The HIF-1α inhibitory activity of SC39 peptides. (A) The effect of SC39 peptides on hypoxia-inducible factor-1α (HIF-1α) protein accumulation. HepG2 cells were pretreated with SC39 peptides for 1 h at the indicated concentrations and then exposed to 1% O2 for 4 h. HIF-1α, cyclin D1, and tubulin protein levels were measured by western blot analysis. The level of tubulin was used as an internal control. (B) The effect of SC39 peptides on vascular endothelial growth factor (VEGF) expression. HepG2 cells were pretreated with SC39 peptides for 1 h at the indicated concentrations and then exposed to 1% O2 for 16 h. The concentration of VEGF protein in the culture supernatant was determined by a VEGF-specific ELISA. *P < 0.01 versus the hypoxic control. Each value represents the mean ± SE from three independent experiments.

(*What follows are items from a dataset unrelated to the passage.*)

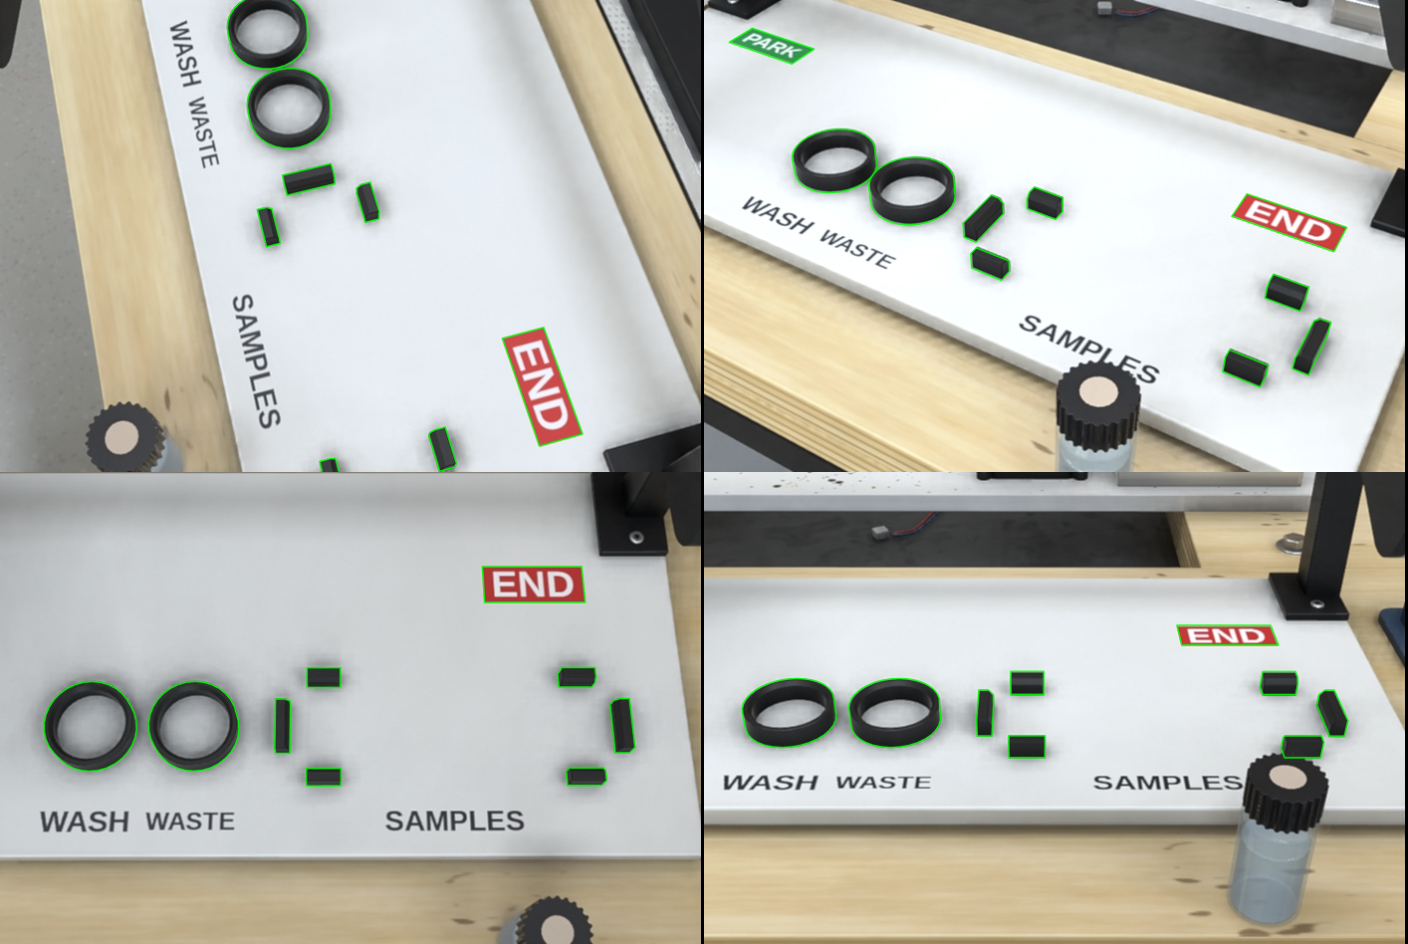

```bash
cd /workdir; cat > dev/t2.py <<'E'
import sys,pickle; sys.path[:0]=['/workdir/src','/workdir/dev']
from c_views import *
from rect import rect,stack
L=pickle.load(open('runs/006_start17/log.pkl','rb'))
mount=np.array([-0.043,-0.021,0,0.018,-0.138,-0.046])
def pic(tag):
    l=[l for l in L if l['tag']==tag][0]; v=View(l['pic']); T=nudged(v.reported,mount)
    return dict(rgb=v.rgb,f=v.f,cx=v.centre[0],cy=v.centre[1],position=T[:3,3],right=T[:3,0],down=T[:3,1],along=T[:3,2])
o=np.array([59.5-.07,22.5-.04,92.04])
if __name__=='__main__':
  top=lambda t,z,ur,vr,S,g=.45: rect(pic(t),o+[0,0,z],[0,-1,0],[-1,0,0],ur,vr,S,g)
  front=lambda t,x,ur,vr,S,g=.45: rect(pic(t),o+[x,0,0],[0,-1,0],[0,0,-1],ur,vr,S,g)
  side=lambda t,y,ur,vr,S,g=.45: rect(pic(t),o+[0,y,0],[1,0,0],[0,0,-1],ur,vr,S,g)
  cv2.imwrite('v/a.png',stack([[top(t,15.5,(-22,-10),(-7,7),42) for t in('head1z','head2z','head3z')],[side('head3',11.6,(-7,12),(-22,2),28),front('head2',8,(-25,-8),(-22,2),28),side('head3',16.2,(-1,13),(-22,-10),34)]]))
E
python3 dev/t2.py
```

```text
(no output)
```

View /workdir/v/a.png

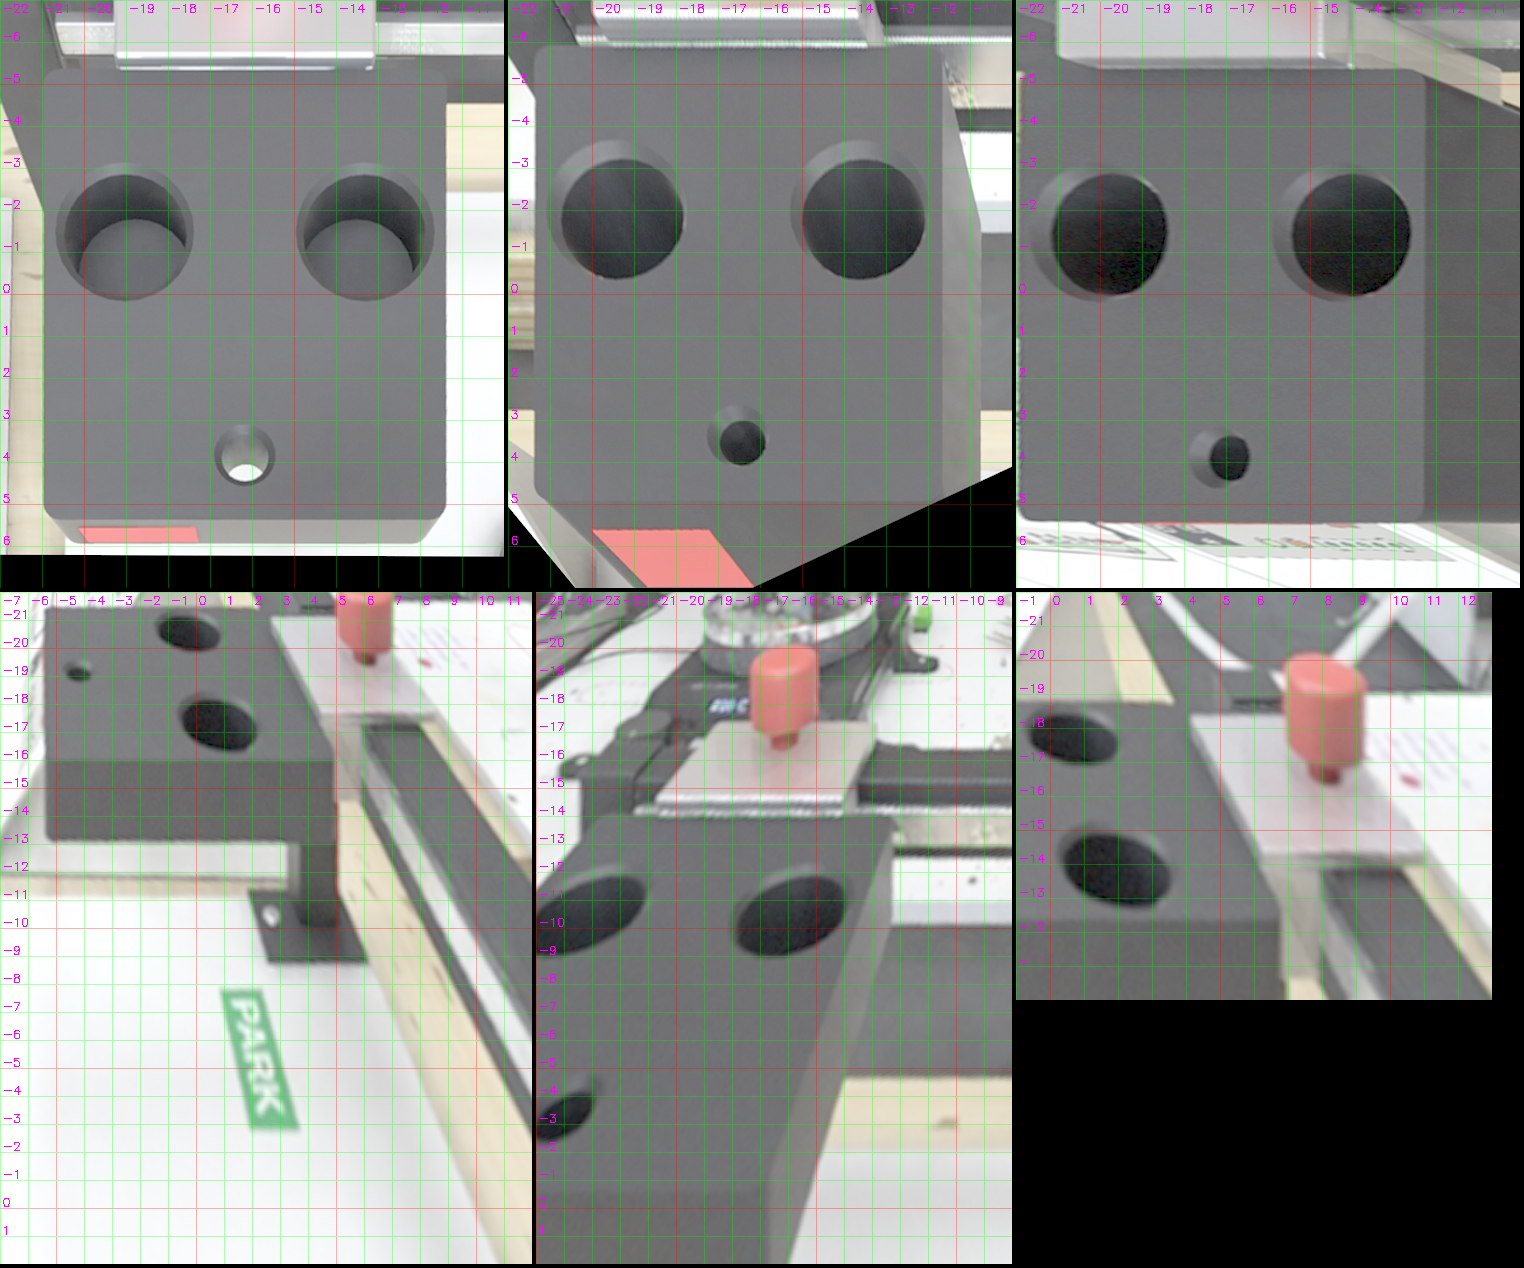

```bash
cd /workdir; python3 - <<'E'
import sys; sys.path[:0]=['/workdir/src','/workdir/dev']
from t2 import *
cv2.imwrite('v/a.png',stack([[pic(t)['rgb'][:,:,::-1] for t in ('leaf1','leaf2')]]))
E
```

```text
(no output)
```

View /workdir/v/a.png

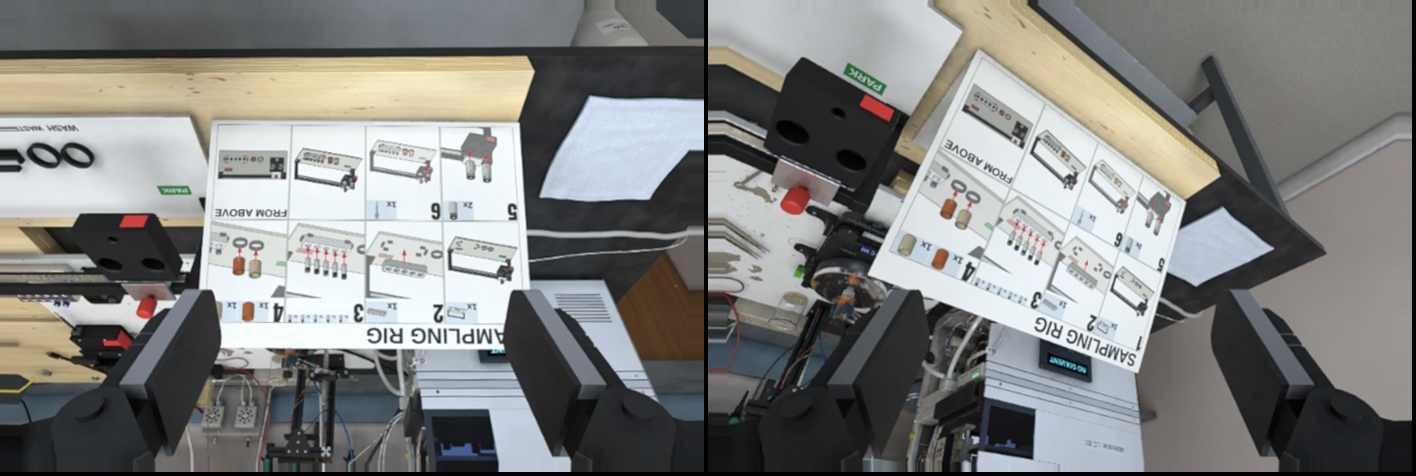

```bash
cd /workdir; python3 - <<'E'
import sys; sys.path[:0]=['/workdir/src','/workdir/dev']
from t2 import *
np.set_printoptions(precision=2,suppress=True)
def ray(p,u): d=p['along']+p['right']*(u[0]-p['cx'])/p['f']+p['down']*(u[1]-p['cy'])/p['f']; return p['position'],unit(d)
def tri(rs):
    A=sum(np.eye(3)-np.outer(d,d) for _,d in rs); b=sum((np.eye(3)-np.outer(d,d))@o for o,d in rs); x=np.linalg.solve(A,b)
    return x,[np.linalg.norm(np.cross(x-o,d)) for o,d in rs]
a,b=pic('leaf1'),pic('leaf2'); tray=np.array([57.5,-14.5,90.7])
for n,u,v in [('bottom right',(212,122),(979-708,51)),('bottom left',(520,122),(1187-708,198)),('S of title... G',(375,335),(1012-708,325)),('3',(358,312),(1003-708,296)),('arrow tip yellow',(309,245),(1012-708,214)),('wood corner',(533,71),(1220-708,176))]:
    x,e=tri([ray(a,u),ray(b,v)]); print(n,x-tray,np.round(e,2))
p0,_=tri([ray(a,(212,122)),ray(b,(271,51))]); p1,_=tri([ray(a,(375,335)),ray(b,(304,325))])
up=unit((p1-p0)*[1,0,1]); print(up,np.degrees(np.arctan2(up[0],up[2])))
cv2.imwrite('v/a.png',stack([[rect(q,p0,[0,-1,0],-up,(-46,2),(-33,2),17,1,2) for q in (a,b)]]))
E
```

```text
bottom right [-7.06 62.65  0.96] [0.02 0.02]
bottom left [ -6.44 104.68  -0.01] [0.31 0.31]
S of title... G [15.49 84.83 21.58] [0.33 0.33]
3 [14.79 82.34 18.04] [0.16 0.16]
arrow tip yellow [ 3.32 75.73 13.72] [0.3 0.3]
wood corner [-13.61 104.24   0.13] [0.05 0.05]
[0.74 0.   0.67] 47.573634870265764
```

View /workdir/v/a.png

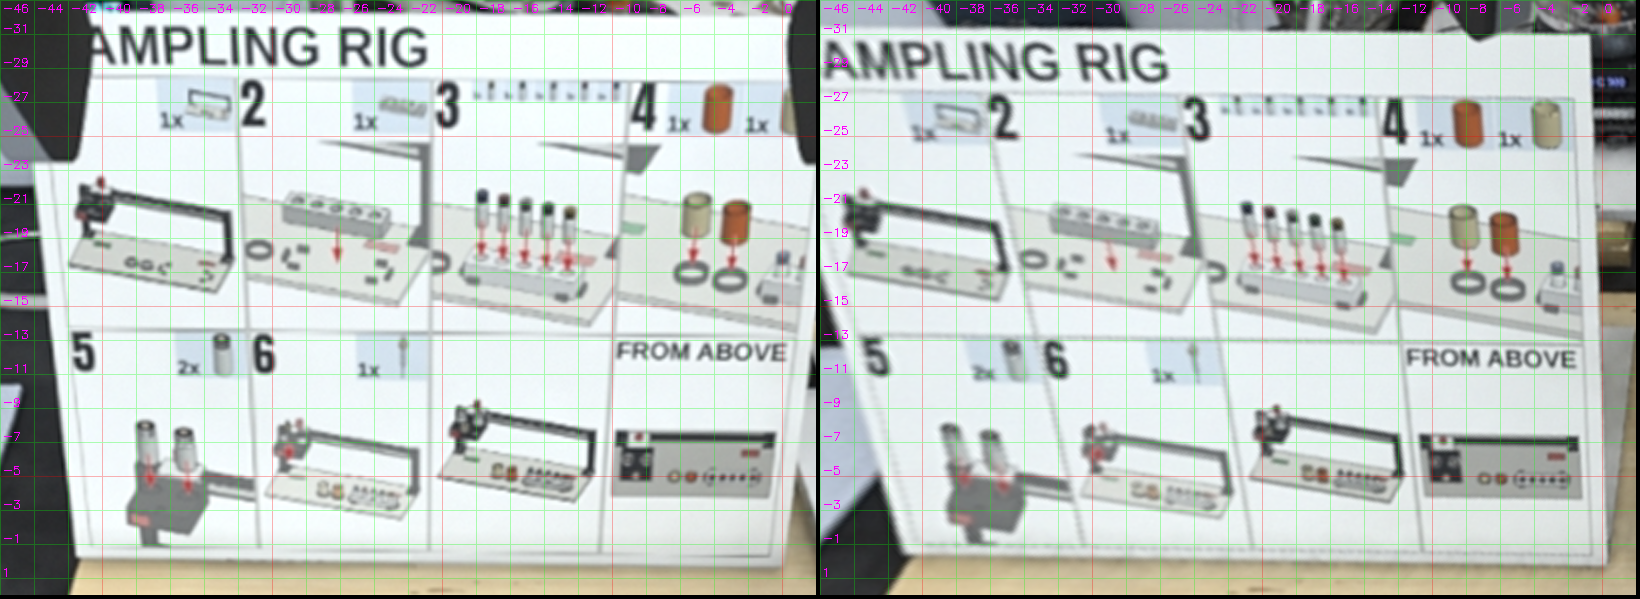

Next, we investigated the effect of SC39 peptides on the angiogenesis-promoting potential of HepG2 cells cultured under hypoxic conditions. The conditioned media from the HepG2 cells incubated in the presence or absence of SC39 peptides during hypoxia were collected, and their effects were investigated using an in vitro angiogenesis assay. The media was found to activate the invasion of HUVECs, whereas those from SC39 peptide-treated HepG2 cells blocked the hypoxia-induced tumor angiogenesis of HUVECs in a dose-dependent manner (Fig. 6). These results demonstrate that SC39 peptides may inhibit tumor cell-induced angiogenesis through the suppression of the HIF-1α-mediated angiogenic signaling.
Fig. 6.

The effect of SC39 peptides on tumor cell-induced angiogenesis. HepG2 cells were pretreated with SC39 peptides for 1 h and then exposed to 1% O2 for 16 h. Conditioned media (CM) from HepG2 cells in each culture condition were used for the in vitro endothelial cell invasion assay. *P < 0.01 versus the hypoxic control. Each value represents the mean ± SE from three independent experiments.

CONCLUSION

AMPs have been primarily studied and developed as potential drug candidates for combating infections and microbial drug resistance (Brogden, 2005). However, recent reports have revealed that AMPs also possess other biological activities because of their diverse structural properties and specific mechanisms of action (Pushpanathan et al., 2013). Particularly, their use as anticancer peptides has proved to be a resourceful strategy for targeted cancer therapy via efficient tissue penetration and uptake, higher selectivity, and reduced harmful effects (Gaspar et al., 2013; Thundimadathil, 2012). Accumulating evidence suggests that AMPs may display anticancer effect through varied modes of action, including the disruption of plasma/mitochondrial membranes, necrosis, apoptosis, mediated immunity, membrane receptor involvement, inhibition of DNA synthesis, and antiangiogenesis (Gaspar et al., 2013; van Zoggel et al., 2012). We recently isolated the fraction containing lipophilic AMPs from the culture supernatant of EML-CAP3, a new endophytic bacterial strain isolated from red pepper leaf. In this study, we found that the newly obtained AMPs exhibited potent antiangiogenic activity both in vitro and in vivo with no cytotoxicity. Furthermore, these angiostatic peptides effectively inhibited tumor cell-induced angiogenesis by down-regulating HIF-1α and its target gene, VEGF. In conclusion, to the best of our knowledge, ours is the first study to report on the antiangiogenic potential of the lipophilic AMPs isolated from the endophytic bacterial strain EML-CAP3. Further investigations identifying their structures and specific molecular target(s) could provide new insights into their regulation of angiogenesis.